Евгений, кажется, обрадовался проявленному интересу. Он выпрямился, и в его голосе появилась нотка гордости. "Артем Стрельцов. Он специализируется исключительно на реставрации исторических зданий. Его работы… это настоящие шедевры инженерной и архитектурной мысли. Он умеет вдохнуть новую жизнь в старые стены, сохраняя их историю, их дух. Его последняя работа над старинной библиотекой в Петербурге получила международное признание. Он не просто восстанавливает камни, он восстанавливает саму душу места. У него репутация человека, способного на невозможное".

Имя. Артем Стрельцов.

Название.

Слово.

Казалось, воздух в галерее стал плотным, вязким, как густой мед, и каждая частичка света, проникающая сквозь витражи, преломлялась, создавая вокруг нее невидимую, но осязаемую ауру. Это имя, которое она не слышала десять лет, но которое было выгравировано в ее памяти невидимыми буквами, как и все те невысказанные слова, что остались между ними. Слова, которые превратились в осколки, острые и молчаливые, ожидающие своего часа, чтобы пронзить.

Лея почувствовала, как по ее венам разливается не холод, не жар, а нечто среднее, не поддающееся логическому объяснению. Это было похоже на то, как если бы самый большой "Осколок Времени" – то самое треснутое зеркало в центре зала, которое символизировало ее "после" – вдруг начало не только отражать свет, но и пульсировать, выпуская наружу тени ее собственной души, ее самых глубоких, тщательно скрываемых страхов и желаний. Тысячи осколков. Кажется, она никогда не думала, что один из них может быть настолько острым, чтобы пронзить ее насквозь, разорвав привычную ткань ее существования.

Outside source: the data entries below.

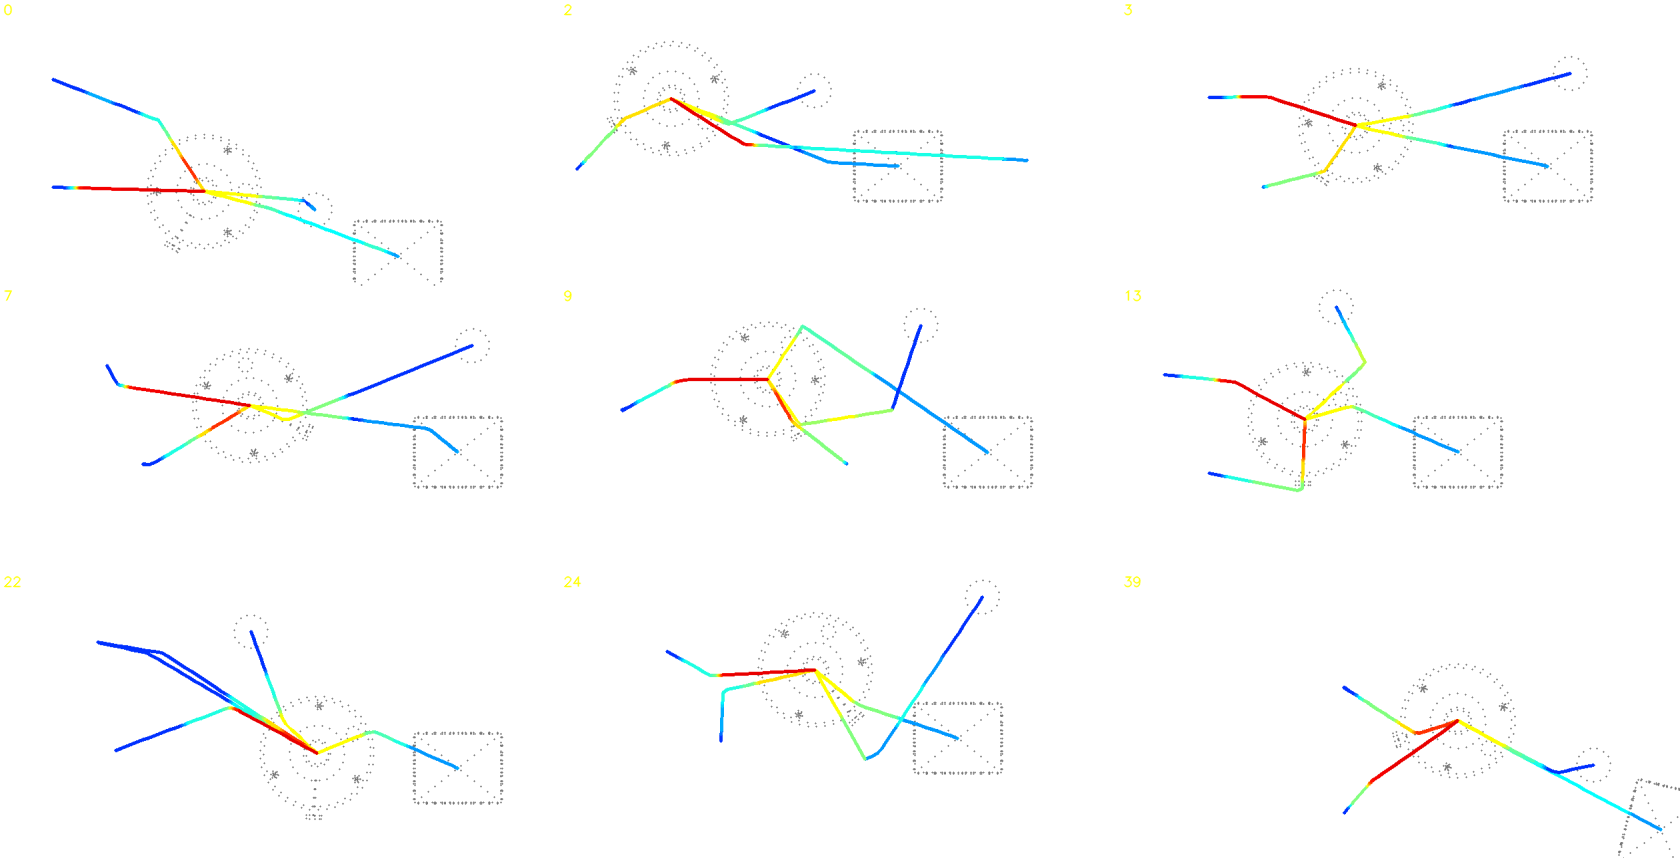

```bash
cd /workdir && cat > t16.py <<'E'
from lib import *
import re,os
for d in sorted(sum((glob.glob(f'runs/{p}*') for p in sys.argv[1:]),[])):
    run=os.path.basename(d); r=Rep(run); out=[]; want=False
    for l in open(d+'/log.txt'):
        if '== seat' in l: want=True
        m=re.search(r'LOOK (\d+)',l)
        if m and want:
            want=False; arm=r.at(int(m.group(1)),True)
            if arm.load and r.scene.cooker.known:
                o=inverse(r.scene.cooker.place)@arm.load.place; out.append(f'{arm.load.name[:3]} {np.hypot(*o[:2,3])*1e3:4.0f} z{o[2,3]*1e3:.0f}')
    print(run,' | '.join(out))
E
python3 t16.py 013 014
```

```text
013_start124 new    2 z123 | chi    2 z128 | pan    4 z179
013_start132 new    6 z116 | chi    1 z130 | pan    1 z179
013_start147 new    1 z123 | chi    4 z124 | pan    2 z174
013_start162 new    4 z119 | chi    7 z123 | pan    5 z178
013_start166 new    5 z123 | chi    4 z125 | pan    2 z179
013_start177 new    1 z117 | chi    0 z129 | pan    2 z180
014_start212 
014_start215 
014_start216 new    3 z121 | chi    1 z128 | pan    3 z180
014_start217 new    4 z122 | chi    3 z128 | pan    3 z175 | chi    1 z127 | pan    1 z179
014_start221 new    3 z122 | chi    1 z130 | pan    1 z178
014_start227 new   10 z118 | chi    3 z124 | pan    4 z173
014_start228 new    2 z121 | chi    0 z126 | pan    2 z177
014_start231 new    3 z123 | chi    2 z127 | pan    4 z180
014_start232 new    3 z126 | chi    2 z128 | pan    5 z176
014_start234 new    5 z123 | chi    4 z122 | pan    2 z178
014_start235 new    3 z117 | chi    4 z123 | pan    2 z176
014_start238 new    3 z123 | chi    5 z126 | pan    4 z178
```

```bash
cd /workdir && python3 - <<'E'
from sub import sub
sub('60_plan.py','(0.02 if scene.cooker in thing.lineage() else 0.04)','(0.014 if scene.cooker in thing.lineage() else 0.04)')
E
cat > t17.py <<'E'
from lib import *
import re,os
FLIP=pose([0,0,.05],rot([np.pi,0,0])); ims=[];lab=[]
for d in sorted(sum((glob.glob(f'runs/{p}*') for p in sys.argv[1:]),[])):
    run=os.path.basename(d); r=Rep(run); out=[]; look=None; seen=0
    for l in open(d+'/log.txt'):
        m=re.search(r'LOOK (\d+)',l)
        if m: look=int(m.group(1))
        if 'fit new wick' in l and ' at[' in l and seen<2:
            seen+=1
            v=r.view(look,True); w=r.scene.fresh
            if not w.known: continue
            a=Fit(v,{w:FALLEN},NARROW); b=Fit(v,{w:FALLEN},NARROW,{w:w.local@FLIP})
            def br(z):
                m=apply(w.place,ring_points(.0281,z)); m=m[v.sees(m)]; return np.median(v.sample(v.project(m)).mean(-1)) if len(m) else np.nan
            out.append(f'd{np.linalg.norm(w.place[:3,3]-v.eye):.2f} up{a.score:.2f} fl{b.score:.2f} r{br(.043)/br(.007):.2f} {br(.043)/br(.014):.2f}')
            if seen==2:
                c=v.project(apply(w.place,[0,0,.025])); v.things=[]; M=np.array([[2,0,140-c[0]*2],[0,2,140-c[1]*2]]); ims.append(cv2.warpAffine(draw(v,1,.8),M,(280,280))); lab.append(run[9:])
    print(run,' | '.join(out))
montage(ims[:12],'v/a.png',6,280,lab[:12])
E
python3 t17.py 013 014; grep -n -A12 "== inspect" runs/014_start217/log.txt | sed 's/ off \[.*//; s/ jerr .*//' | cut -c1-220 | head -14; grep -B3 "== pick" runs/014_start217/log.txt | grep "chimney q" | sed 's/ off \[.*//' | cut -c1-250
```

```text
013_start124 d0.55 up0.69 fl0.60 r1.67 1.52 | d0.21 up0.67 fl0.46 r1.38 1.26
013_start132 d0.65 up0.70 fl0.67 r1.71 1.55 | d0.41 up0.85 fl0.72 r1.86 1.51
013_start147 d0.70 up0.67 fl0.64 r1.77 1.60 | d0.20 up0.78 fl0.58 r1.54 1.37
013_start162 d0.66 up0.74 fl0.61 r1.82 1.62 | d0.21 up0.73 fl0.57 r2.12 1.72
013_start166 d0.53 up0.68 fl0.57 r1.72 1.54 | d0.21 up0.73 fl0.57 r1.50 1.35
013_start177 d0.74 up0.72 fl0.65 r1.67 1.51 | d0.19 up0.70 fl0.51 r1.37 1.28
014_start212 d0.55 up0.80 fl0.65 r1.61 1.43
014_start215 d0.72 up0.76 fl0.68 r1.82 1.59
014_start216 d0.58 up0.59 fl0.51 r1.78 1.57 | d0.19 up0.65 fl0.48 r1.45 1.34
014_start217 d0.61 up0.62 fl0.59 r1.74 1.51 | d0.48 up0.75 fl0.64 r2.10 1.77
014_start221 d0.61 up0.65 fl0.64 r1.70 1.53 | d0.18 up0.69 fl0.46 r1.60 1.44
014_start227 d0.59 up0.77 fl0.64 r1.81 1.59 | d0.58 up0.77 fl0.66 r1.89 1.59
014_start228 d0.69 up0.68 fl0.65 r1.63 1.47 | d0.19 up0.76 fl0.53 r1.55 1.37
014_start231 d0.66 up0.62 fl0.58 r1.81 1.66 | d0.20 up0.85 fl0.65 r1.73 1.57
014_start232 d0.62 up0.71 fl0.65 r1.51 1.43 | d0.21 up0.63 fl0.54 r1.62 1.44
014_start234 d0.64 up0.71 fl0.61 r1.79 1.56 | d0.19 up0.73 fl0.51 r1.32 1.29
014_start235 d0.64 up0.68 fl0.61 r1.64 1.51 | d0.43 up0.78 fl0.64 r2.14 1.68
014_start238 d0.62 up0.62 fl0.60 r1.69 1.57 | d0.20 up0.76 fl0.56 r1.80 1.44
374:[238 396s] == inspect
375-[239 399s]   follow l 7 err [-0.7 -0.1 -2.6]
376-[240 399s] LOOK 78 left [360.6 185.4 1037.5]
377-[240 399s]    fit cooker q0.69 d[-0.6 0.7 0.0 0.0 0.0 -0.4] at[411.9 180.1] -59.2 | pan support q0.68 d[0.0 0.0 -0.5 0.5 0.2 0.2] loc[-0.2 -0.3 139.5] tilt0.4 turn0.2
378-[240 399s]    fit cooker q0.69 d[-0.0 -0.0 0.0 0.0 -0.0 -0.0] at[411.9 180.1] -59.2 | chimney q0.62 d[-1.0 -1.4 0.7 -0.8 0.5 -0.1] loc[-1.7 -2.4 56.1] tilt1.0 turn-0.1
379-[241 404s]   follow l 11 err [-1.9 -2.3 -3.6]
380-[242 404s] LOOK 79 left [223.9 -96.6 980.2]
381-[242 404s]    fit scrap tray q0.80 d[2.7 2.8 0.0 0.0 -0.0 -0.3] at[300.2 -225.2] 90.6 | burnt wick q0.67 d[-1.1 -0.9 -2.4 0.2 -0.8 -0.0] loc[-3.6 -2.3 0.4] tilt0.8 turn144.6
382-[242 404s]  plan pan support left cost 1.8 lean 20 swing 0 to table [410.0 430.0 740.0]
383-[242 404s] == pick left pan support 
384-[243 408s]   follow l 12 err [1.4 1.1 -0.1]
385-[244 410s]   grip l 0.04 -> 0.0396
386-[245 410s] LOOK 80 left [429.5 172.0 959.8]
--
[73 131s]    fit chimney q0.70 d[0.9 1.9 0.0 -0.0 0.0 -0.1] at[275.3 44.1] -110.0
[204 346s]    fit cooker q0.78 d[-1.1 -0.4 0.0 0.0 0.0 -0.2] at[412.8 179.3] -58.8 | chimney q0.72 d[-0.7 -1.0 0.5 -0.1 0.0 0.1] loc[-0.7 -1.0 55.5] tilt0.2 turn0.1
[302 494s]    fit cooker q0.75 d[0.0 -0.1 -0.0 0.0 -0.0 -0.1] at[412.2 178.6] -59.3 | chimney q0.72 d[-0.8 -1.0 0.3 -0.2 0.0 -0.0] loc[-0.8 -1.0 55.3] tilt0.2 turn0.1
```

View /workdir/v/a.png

Артем Стрельцов. Имя, которое она похоронила под толстым слоем равнодушия, замуровала за неприступными стенами своей рациональности. Имя, которое сейчас, подобно острому хрустальному осколку, пронзило ее сердце, вызывая призрачную, но такую знакомую, почти физическую боль. Боль, которая обещала не просто напомнить о прошлом, но и разбить ее настоящее на мельчайшие фрагменты, лишив ее привычной стабильности.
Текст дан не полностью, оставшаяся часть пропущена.